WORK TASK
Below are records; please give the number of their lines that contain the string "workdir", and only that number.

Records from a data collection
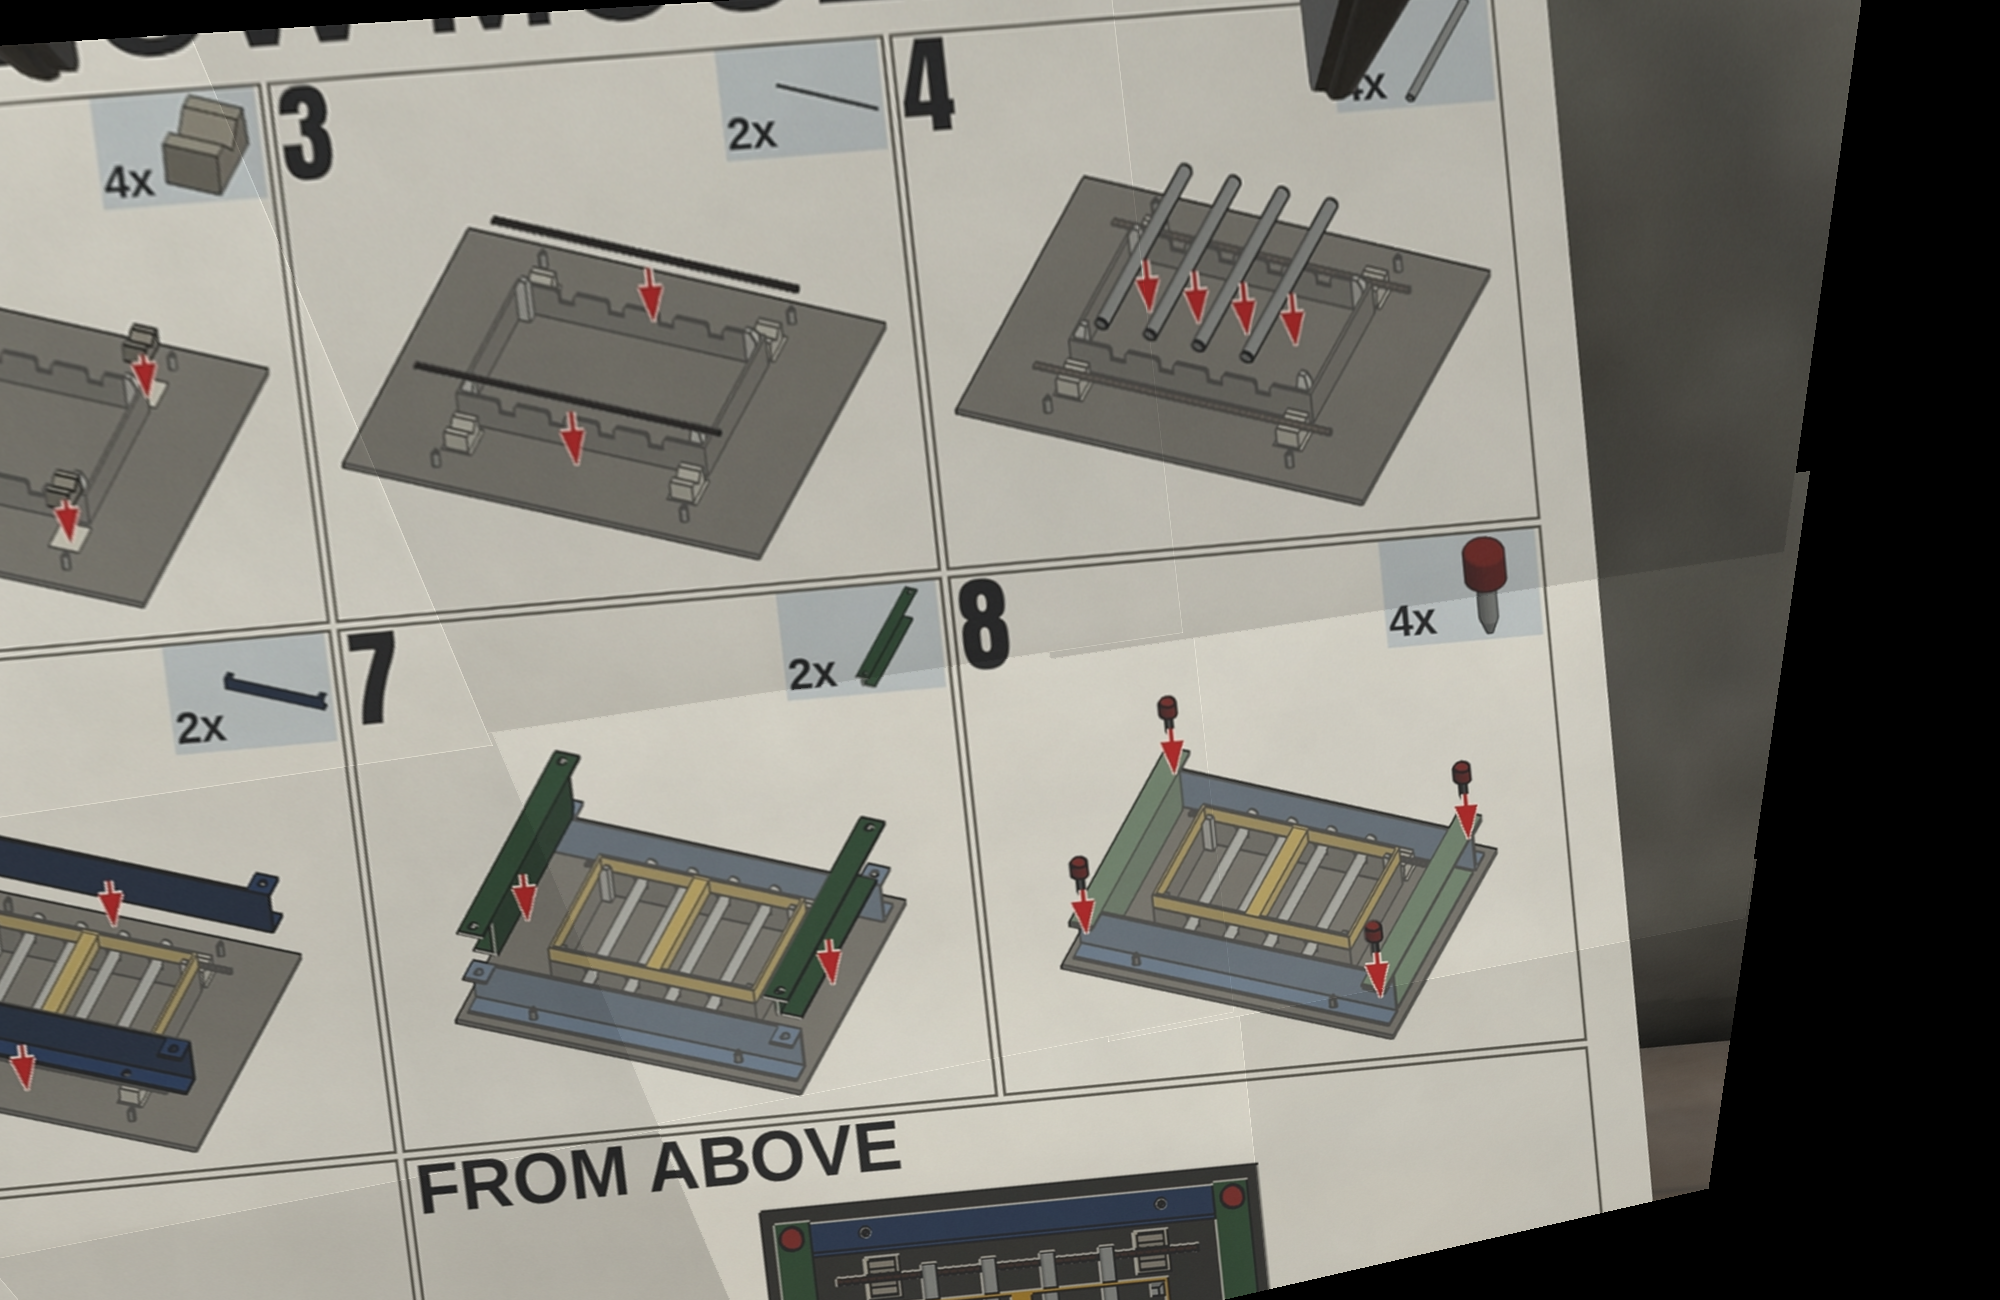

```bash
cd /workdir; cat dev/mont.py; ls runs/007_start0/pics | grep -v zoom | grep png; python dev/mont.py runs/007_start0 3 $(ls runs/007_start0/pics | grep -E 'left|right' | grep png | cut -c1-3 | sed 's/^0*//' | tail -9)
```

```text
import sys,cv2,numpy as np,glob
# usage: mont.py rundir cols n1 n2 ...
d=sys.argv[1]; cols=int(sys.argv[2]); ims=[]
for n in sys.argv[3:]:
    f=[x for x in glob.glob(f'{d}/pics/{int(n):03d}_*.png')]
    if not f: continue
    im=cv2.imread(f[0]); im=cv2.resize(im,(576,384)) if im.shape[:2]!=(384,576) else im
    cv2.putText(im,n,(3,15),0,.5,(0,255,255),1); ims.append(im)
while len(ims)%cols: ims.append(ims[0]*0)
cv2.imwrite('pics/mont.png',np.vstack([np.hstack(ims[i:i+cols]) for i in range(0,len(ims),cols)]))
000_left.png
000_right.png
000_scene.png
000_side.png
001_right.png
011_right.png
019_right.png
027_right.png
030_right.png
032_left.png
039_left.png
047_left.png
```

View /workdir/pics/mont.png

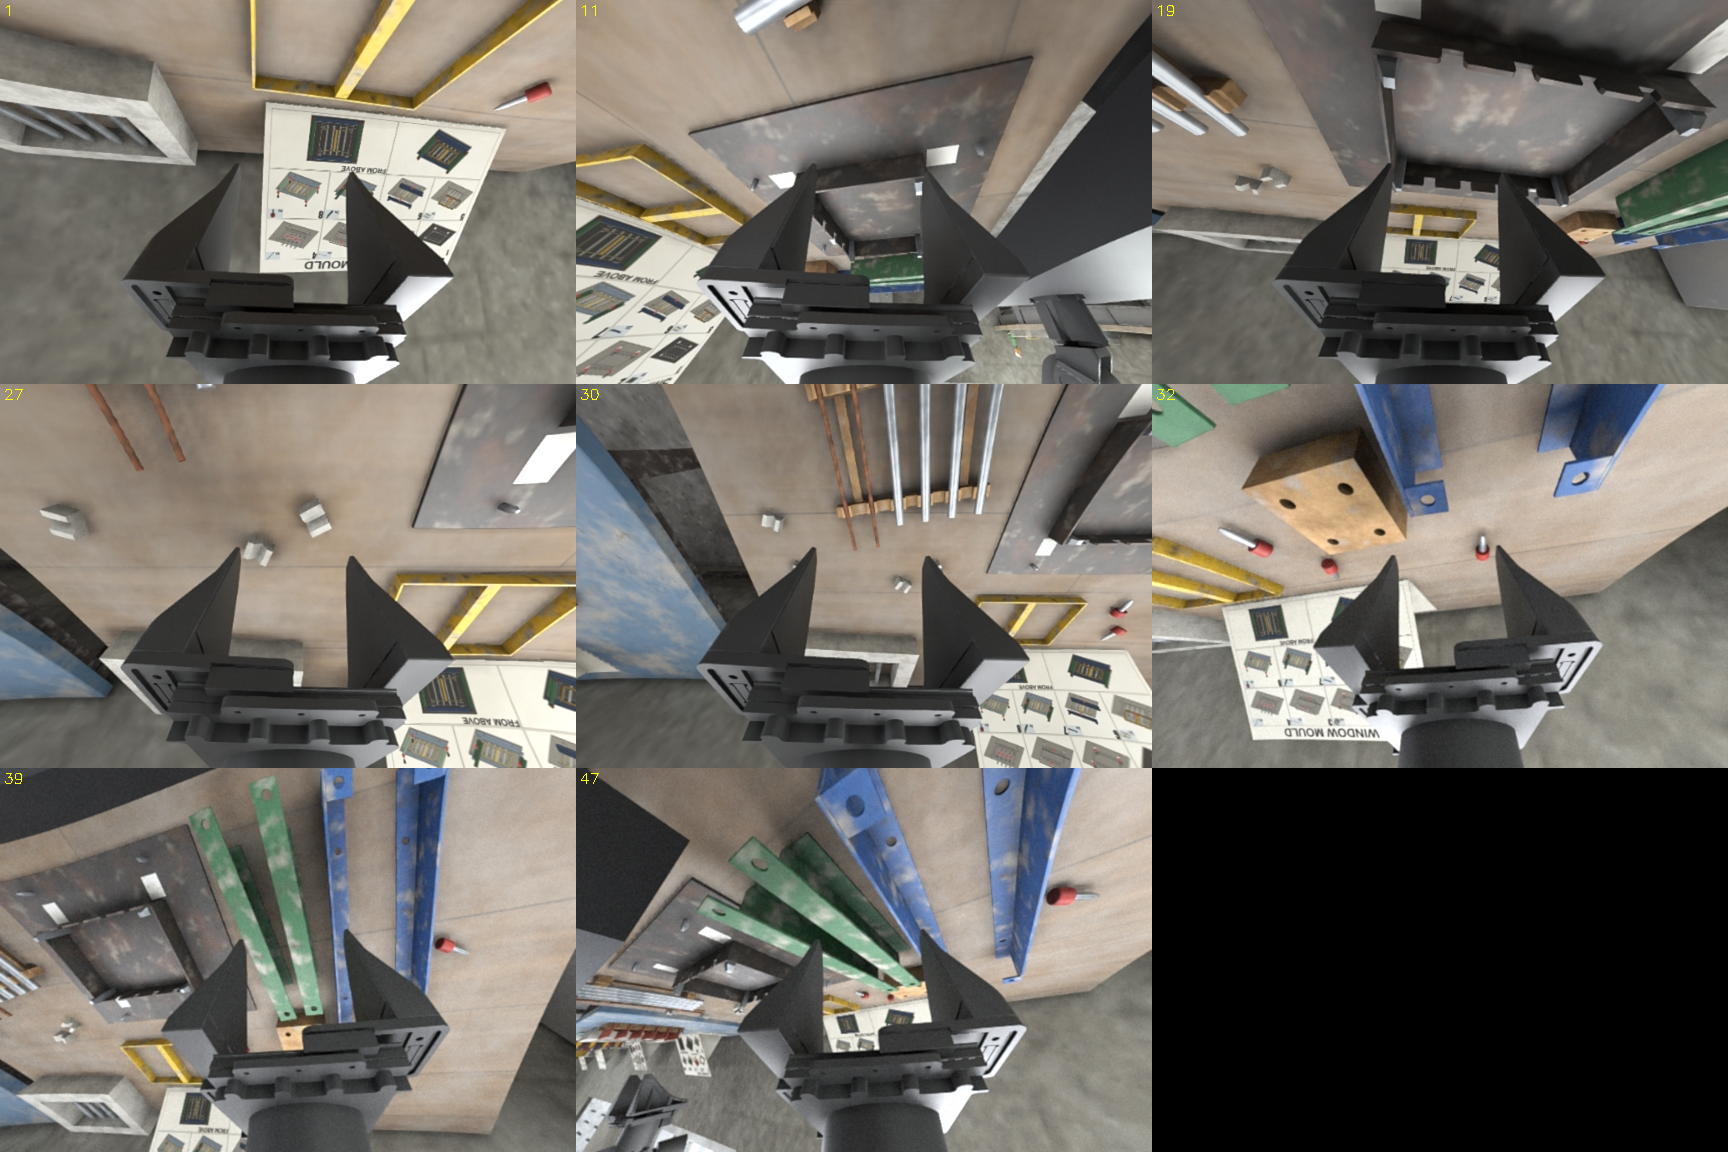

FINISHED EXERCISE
2